The Jewish state is having its fifty-fifth birthday. The very fact of its having survived this long, when it has been threatened by its neighbors every moment of that time, is the first mark of its success.



It is fair to say that no state in the modern world has suffered from threats and challenges to its existence so great and so continual as has Israel. It has been outnumbered on the battlefield and in the diplomatic arena from before its very conception. More than twenty thousand Israelis have given their lives in the past fifty- five years so that this nation might live.
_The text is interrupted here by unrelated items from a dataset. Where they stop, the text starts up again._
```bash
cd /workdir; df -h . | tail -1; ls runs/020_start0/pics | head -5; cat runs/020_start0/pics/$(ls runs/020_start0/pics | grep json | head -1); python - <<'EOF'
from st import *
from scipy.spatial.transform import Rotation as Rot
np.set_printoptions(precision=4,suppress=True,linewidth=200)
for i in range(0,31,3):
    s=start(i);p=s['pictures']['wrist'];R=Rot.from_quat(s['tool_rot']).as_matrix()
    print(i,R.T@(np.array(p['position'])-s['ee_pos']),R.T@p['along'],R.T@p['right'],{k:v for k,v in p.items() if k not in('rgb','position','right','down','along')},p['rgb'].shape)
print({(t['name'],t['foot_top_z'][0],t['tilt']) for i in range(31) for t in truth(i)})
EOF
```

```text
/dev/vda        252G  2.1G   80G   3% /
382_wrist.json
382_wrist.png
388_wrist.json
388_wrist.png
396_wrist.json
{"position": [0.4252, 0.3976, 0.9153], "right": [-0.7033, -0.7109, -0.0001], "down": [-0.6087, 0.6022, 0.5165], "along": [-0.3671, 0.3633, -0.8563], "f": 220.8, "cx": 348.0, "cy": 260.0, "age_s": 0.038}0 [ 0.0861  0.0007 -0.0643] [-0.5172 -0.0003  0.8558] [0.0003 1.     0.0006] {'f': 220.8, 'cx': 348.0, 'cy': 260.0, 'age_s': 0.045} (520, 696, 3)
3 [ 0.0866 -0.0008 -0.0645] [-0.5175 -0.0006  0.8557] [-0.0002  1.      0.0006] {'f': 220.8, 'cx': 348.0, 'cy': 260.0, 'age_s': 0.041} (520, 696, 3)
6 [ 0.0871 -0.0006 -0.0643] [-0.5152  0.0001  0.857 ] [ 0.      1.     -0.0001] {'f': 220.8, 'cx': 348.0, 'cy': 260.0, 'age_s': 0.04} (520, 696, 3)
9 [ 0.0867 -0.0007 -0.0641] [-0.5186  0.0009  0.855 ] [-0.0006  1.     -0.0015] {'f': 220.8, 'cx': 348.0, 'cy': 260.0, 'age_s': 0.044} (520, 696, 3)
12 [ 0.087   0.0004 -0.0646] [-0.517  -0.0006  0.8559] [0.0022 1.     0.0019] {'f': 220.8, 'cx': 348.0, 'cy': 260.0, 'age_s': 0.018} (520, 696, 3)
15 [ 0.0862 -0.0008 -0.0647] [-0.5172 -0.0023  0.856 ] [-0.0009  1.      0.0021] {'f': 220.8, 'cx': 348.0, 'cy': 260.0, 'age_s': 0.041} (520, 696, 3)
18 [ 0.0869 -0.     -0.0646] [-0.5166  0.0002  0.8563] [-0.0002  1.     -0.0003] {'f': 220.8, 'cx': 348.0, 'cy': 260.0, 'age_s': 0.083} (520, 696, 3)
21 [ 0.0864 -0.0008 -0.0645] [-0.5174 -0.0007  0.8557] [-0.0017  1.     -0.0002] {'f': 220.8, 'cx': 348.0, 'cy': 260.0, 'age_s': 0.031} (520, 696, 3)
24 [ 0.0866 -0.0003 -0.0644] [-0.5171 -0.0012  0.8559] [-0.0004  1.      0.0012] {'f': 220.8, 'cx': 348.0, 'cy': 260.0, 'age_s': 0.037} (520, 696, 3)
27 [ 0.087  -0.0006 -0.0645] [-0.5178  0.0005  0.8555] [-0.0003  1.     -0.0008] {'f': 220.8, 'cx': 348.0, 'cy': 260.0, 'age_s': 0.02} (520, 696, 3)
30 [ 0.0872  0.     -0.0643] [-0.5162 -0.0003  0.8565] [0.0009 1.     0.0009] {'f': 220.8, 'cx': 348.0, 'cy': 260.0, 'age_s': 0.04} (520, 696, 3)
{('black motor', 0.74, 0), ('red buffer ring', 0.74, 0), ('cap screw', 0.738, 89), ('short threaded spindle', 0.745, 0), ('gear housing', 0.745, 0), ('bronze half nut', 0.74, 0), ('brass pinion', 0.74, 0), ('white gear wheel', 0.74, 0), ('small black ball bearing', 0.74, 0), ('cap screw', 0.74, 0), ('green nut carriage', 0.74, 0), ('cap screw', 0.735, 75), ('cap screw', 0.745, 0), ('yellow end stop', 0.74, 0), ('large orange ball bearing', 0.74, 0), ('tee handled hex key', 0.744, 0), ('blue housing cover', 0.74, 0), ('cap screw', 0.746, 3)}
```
And it is true to say that the continued existence of Israel has been possible only because of the extraordinary dedication and devotion of a remarkable group of people, many of whom made the supreme sacrifice for it.



This chapter in Jewish history, a chapter of Jewish heroism is something that must be looked upon with both appreciation and sadness. There is no cheshbon nefesh (accounting) of Israel that can be made without taking into account the suffering and sacrifices of so many individuals and families, sufferings and sacrifices that continue to this very day.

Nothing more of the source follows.